Es el último principio el que puebla el mundo y nos permite conocer existencias que por su distancia en tiempo y lugar se hallan más allá del alcance de los sentidos y la memoria. Mediante él finjo el universo en mi imaginación y fijo mi atención en la parte que me agrada. Me formo una idea de Roma, a la que jamás vi ni recuerdo, pero que se halla enlazada con impresiones que yo recuerdo haber recibido en la conversación y en los libros de los viajeros e historiadores. Esta idea de Roma la coloco en una cierta situación en la idea de un objeto que llamo la tierra. Uno a ella la concepción de un gobierno particular, religión y vida.

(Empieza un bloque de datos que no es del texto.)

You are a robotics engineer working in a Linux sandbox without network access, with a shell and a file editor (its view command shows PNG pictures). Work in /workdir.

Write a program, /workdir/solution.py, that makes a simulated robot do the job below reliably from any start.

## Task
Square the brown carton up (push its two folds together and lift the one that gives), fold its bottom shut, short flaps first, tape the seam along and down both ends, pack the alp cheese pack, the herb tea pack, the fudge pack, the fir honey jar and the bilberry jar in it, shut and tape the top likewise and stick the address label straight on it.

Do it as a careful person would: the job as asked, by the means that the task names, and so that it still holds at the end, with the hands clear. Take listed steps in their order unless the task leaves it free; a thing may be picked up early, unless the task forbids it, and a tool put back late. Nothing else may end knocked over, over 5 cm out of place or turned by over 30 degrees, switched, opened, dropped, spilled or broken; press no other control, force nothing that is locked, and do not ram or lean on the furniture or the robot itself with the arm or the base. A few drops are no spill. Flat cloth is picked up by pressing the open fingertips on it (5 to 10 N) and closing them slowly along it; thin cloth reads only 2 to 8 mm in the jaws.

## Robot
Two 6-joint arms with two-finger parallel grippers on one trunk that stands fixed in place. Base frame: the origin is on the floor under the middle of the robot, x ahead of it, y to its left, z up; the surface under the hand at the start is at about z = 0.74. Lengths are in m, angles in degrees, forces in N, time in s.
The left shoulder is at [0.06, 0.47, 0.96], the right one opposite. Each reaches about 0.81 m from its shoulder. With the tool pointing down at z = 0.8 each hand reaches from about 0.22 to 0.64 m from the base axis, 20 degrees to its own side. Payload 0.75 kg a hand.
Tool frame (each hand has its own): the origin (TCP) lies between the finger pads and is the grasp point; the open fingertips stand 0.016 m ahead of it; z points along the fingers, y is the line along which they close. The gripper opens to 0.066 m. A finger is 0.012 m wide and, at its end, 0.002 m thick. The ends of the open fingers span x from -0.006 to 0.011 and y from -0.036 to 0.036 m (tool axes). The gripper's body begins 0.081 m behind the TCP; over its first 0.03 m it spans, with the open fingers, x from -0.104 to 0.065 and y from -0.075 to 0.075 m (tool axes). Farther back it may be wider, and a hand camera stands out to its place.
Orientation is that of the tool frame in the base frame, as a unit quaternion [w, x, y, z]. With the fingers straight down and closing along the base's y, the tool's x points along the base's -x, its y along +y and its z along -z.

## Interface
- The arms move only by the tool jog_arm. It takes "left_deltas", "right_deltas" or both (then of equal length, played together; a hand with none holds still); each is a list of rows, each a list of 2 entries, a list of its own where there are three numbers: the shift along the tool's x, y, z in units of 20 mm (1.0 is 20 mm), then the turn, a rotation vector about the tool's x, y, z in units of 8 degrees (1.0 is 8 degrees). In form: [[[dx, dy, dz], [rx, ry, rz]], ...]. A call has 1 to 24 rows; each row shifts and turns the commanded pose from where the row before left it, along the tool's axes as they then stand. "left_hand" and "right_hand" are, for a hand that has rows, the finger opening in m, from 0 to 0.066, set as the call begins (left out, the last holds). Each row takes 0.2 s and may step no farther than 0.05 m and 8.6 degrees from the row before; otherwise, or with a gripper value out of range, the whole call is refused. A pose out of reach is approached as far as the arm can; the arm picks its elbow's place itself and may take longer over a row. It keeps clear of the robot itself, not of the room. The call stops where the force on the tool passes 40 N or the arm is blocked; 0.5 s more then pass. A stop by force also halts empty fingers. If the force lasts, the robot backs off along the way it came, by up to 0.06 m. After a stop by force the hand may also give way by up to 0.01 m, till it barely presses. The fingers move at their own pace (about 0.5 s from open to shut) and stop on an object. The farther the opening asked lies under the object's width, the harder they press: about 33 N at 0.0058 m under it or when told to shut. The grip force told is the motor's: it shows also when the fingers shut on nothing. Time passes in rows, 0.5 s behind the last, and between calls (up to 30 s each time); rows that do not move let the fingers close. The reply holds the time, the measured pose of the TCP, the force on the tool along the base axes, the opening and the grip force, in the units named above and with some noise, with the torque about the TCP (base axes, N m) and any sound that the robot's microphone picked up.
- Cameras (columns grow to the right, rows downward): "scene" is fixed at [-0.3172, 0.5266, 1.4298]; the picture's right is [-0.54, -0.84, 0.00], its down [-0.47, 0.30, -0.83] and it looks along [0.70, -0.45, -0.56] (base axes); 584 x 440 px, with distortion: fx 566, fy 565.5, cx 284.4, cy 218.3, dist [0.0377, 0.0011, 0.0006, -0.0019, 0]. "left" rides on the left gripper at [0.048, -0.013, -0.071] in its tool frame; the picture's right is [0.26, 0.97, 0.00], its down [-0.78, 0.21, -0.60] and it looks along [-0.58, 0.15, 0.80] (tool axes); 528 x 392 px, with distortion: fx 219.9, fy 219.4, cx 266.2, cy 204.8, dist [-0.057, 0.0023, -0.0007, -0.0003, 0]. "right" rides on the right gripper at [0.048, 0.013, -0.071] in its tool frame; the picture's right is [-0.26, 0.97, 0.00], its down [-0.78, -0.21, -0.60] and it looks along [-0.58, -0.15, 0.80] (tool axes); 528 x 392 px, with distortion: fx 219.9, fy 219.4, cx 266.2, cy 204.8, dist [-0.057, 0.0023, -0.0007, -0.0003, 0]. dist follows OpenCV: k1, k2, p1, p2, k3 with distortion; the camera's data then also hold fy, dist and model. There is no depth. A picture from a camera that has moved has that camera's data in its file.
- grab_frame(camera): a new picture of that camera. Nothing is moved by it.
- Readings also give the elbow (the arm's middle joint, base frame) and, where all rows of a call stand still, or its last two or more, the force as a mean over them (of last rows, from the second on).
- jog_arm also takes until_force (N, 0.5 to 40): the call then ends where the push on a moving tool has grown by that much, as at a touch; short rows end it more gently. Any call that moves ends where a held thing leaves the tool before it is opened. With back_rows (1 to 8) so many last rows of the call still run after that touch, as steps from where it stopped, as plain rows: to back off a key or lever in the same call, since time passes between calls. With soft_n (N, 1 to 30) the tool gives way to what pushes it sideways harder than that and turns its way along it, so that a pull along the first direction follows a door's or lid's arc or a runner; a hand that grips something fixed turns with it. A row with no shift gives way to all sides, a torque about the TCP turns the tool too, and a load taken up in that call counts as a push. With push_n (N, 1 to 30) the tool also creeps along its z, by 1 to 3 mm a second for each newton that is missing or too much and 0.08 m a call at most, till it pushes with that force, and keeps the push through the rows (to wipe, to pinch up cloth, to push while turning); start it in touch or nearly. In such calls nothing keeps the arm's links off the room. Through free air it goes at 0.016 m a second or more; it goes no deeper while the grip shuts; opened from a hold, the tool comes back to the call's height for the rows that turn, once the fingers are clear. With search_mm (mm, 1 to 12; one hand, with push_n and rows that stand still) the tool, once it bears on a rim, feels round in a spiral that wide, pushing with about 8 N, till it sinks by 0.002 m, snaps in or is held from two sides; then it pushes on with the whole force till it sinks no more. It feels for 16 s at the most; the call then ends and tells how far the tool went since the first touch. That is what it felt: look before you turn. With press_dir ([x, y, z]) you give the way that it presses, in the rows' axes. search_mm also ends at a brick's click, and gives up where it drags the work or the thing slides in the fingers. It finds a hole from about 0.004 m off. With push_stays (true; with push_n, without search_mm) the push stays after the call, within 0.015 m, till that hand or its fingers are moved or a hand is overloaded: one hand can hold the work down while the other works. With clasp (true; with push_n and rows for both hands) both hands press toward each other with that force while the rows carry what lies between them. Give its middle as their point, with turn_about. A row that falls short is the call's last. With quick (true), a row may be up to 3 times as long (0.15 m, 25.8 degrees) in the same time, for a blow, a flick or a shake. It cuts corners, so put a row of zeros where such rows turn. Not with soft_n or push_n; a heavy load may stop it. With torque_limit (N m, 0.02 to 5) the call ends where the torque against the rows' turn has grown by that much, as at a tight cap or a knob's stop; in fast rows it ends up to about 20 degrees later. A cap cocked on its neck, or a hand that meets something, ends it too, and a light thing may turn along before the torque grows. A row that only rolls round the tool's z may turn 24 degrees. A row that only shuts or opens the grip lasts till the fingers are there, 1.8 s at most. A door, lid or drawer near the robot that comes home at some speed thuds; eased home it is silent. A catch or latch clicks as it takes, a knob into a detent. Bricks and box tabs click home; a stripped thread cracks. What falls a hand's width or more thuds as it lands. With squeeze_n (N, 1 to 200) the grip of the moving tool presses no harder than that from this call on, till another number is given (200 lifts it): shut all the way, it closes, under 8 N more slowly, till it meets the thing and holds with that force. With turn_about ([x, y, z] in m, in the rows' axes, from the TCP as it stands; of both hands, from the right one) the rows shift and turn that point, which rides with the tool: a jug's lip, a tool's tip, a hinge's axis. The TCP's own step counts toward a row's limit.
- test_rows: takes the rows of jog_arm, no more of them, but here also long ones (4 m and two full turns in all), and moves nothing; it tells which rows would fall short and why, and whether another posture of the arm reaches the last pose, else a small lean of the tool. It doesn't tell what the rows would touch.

Considero el tiempo pasado e imagino su fundación, sus varias revoluciones, triunfos y desgracias. Todo esto, y lo demás que yo creo, no son más que ideas, aunque por su fuerza y orden fijo que surge del hábito y la relación de causa y efecto se distinguen de las otras ideas que son tan sólo producto de la imaginación.

En cuanto a la influencia de la contigüidad y semejanza, podemos observar que, si el objeto contiguo o semejante es comprendido en este sistema de realidades, no hay duda alguna de que estas dos relaciones ayudarán a la de causa y efecto y fijarán la idea relacionada con más fuerza en la imaginación. Debo ampliar esto ahora.

Mientras tanto, llevo mi observación un poco más lejos y afirmo que, aun cuando el objeto relacionado no sea más que fingido, la relación servirá para vivificar la idea y aumentar su influencia. Sin duda alguna, un poeta será el más capaz de hacer la descripción más intensa de los Campos Elíseos al ser impulsada su imaginación por la vista de una bella pradera o jardín, del mismo modo que puede por su fantasía colocarse en medio de estas regiones fabulosas y, por la contigüidad fingida, vivificar su imaginación.

Sin embargo, aunque no puedo excluir totalmente las relaciones de semejanza y contigüidad de la actividad de la fantasía, se puede observar que cuando se presentan solas su influencia es muy débil o incierta. Del mismo modo que la relación de causa y efecto se requiere para persuadirnos de alguna existencia real, se requiere esta persuasión para dar fuerza a estas otras relaciones, pues cuando ante la apariencia de una impresión no sólo fingimos otro objeto, sino que igualmente, de un modo arbitrario y por nuestro mero capricho y placer, concedemos una relación particular a la impresión, puede esto tener tan sólo una pequeña influencia sobre el espíritu y no existe razón alguna para que al volver sobre la misma impresión nos hallemos determinados a colocar el mismo objeto en la misma relación con ella. No existe ninguna necesidad para que el espíritu finja algún objeto semejante y contiguo, y si lo finge, existe una necesidad muy pequeña para que se limite al mismo sin una diferencia o variación; y de hecho, una ficción tal se funda tan poco en la razón, que nada más que el puro capricho puede determinar el espíritu a formársela, y siendo este principio fluctuante e incierto, es imposible que pueda jamás actuar con un grado considerable de fuerza y constancia. El espíritu prevé y anticipa el cambio, y aun desde el primer momento experimenta lo inconexo de sus actividades y el débil dominio que tiene de sus objetos. Y como esta imperfección es muy sensible en cada caso particular, aumenta por la experiencia y la observación cuando comparamos los varios casos que recordamos y forma una regla general contraria a que repose alguna seguridad en estos momentáneos chispazos de luz que surgen en la imaginación partiendo de una fingida semejanza o contigüidad.